What is going wrong at Leeds United this season?

Last updated : 20 October 2021 By Jamie Smith @JamieSmithSport

With almost a quarter of the season played, the Premier League table is starting to take shape. Chelsea being top and Norwich City bottom will not surprise many football fans at all but eyebrows will be raised to see Leeds United, managed by Marcelo Bielsa, sitting only a single place above the drop zone.

It has been a tricky start to the campaign for Bielsa’s side, with six points on the board. They have only won once, beating fellow strugglers Watford in their most recent home game. But Saturday’s defeat at previously winless Southampton darkened the mood again at Elland Road. So what’s gone wrong with a Leeds team that finished ninth in the table last season?

Second season syndrome

Promoted teams often find it harder on their second season in the Premier League.

Leeds United were a breath of fresh air last term, with most managers having no answer to Bielsa’s unique way of asking his team to play. The Whites were free-scoring, with their haul of 62 goals more than Chelsea managed in fourth, though they were leaky at the back due to their style.

This season has been different. Leeds have only scored seven times in their eight games to date. But they are still conceding a lot, letting in on average more than two goals each match.

Bielsa’s teams almost always run out of steam eventually. The sheer amount of work he asks his players to get through often catches up with them in their legs. Leeds did not do enough in the transfer market to improve the manager’s squad options from a position of strength either.

While retaining star names such as Kalvin Phillips, Raphinha and Illan Meslier was welcome, Dan James and Junior Firpo were the only notable new faces that arrived in the summer.


Over-reliance on Phillips

There remains an over-reliance on Phillips, with Leeds United left rudderless without their key man.

Phillips, who has sometimes looked leggy after a gruelling summer with England at Euro 2020, was missing for the weekend trip to Southampton as Leeds slipped to another tame defeat.

That means they have now lost nine of the 11 matches Phillips has missed since the start of last season, taking only six points from a possible 33 when he is absent.

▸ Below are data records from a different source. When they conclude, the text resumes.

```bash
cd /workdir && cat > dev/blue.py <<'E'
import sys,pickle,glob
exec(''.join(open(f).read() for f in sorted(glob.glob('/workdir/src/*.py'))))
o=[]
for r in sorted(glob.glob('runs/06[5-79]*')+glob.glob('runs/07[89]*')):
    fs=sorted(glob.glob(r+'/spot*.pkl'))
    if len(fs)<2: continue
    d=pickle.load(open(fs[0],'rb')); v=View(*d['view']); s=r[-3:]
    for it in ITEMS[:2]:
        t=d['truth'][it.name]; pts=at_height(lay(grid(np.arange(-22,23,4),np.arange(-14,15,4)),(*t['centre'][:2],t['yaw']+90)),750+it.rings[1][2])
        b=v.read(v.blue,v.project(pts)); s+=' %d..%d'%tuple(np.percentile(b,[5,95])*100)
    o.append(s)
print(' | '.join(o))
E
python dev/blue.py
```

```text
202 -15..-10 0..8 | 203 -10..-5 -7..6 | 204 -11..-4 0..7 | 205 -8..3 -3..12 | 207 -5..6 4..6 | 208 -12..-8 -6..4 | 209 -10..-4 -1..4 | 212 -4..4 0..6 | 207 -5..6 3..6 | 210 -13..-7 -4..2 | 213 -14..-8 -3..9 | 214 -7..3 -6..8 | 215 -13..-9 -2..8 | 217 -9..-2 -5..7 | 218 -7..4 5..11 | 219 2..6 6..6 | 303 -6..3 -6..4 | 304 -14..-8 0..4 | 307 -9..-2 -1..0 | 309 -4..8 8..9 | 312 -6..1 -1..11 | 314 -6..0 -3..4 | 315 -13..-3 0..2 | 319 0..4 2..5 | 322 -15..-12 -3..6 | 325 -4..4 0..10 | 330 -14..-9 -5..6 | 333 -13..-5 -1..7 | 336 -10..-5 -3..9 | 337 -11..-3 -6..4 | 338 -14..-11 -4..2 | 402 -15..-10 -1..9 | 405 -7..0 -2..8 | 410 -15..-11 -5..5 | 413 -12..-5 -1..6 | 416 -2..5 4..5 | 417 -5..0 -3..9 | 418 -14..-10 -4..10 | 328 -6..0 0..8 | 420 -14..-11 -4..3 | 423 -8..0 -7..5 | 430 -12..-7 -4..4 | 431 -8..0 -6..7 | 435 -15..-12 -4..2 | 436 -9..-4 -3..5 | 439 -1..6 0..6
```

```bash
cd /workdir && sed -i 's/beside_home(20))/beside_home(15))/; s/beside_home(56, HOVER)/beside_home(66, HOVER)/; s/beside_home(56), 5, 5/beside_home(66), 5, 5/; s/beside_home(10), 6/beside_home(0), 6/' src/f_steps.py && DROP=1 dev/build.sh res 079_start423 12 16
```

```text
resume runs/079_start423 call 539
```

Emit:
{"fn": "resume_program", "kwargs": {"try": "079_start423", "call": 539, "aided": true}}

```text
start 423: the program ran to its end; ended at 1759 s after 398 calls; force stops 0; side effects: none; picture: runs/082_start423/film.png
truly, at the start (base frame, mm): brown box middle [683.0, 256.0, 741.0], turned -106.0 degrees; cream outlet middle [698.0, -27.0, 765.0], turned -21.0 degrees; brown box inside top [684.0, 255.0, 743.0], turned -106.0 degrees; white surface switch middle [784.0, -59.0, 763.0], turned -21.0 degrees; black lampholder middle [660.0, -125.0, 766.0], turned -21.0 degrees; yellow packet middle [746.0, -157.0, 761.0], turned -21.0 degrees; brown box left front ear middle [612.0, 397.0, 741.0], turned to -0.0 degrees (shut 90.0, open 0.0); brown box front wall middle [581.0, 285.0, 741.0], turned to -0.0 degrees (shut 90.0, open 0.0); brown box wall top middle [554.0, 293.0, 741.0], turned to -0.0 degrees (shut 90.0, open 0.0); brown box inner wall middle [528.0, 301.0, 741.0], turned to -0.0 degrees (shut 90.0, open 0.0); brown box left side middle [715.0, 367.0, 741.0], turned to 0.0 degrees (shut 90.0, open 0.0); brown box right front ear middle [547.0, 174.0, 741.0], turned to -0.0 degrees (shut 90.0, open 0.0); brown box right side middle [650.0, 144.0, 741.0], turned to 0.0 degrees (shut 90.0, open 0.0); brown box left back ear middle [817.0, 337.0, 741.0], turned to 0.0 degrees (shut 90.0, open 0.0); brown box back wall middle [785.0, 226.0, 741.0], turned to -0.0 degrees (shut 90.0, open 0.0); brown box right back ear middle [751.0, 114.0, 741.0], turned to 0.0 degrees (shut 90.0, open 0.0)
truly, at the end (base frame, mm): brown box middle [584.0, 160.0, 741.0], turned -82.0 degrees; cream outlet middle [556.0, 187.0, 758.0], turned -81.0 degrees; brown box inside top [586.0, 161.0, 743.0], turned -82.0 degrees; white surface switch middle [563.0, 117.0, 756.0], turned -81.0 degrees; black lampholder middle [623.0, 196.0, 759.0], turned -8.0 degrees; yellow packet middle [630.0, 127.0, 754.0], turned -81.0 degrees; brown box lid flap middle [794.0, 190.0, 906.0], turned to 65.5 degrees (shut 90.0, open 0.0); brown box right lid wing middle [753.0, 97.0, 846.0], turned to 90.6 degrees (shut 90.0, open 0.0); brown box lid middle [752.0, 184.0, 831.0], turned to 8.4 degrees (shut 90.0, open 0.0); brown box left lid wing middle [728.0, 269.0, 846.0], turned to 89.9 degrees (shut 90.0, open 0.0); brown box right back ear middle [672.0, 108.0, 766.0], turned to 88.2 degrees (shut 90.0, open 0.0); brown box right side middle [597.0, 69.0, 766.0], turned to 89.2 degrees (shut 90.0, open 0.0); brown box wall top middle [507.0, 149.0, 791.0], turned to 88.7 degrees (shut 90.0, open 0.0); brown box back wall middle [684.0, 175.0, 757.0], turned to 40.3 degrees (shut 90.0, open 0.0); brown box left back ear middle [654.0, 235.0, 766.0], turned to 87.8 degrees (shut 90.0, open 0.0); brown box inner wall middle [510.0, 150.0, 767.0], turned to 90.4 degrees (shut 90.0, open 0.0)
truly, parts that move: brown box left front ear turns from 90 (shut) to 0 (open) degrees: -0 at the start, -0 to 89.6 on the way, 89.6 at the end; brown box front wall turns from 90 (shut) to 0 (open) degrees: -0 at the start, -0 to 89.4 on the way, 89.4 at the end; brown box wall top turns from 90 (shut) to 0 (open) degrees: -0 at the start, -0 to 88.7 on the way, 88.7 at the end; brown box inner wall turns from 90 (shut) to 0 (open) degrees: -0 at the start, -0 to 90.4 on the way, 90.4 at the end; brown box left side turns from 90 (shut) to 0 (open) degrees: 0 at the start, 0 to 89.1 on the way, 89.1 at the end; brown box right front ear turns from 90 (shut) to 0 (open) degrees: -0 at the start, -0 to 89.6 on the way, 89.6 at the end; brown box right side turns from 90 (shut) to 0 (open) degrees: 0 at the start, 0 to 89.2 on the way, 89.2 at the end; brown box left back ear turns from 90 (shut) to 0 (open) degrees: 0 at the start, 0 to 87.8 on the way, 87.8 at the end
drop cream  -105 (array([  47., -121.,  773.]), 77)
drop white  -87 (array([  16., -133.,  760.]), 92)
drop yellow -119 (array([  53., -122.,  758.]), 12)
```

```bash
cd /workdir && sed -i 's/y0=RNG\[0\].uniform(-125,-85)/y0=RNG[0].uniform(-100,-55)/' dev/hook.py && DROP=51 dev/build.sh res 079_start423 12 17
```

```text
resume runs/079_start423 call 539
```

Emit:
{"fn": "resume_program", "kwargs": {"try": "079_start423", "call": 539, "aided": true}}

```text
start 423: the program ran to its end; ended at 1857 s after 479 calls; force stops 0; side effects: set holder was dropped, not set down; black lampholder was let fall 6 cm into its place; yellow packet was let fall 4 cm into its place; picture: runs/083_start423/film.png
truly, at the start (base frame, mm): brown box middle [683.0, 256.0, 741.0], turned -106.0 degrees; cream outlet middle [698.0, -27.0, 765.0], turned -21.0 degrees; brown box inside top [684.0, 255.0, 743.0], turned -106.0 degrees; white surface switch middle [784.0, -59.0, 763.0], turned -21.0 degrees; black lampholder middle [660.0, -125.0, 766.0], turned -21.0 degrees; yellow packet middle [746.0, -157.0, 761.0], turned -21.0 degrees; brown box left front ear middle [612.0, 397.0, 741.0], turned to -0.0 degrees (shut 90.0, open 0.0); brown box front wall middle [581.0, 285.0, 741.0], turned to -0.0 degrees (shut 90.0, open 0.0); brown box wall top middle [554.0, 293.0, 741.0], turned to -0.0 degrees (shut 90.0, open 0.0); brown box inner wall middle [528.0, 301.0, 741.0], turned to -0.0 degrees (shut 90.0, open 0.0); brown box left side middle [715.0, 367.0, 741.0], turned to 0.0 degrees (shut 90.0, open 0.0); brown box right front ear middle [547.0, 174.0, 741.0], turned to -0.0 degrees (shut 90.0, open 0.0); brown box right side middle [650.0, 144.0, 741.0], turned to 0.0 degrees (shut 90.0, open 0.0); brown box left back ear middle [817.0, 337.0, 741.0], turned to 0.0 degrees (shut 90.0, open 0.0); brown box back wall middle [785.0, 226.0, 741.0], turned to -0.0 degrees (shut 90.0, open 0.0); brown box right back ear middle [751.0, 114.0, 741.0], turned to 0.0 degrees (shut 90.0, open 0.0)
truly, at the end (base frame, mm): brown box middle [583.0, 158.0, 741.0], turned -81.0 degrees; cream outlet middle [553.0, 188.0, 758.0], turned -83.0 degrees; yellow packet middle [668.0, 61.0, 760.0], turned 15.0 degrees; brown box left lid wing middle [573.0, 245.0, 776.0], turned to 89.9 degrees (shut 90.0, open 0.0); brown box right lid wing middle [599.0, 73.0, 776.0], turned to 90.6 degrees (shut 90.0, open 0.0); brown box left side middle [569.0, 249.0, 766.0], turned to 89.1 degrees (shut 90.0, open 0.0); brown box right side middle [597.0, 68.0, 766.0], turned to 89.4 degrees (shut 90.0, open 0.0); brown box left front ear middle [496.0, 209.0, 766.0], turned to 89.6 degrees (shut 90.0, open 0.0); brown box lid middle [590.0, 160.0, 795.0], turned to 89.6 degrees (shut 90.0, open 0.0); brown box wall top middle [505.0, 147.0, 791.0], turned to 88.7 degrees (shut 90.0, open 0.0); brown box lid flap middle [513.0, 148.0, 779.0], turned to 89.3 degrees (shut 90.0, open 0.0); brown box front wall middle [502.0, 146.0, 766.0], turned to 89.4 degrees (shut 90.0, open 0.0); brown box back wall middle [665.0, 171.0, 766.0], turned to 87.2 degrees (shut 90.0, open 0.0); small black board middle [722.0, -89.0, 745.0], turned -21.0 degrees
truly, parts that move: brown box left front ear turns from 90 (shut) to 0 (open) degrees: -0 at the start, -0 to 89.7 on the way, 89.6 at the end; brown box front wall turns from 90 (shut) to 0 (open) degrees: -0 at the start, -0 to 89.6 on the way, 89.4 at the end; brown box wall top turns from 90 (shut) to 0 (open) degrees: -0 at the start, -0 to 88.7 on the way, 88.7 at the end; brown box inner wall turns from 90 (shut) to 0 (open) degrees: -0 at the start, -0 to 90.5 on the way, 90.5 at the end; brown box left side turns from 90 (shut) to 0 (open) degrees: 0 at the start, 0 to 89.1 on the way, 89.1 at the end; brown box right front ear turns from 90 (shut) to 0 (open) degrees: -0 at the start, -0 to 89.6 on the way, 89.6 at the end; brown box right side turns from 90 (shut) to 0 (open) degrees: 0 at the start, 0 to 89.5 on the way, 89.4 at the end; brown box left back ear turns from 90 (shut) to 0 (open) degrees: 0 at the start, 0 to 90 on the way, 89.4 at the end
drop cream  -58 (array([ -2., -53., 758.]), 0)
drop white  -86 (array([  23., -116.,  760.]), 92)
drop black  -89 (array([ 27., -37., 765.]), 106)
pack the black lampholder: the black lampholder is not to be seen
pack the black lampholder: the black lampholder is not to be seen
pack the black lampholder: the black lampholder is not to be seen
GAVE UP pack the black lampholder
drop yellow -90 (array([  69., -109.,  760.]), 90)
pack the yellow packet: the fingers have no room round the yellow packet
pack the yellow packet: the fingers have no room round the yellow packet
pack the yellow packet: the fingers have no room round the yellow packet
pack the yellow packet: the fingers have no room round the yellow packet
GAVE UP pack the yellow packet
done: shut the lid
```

There is no real deputy for Phillips available to Bielsa, mirroring a lack of squad depth at Leeds.

Bielsa prefers to work with a small group of trusted players, but that causes issues whenever one of his most important players like Phillips is missing.


Bamford out of form

Bamford was considered to be an outside shot to go to the Euros after thriving last term.

The striker hit an impressive 17 Premier League goals, one better than he managed the previous season in the Championship. Having long been criticised for not being clinical enough in front of goal, Bamford seemed to have resolved those long standing issues with his game.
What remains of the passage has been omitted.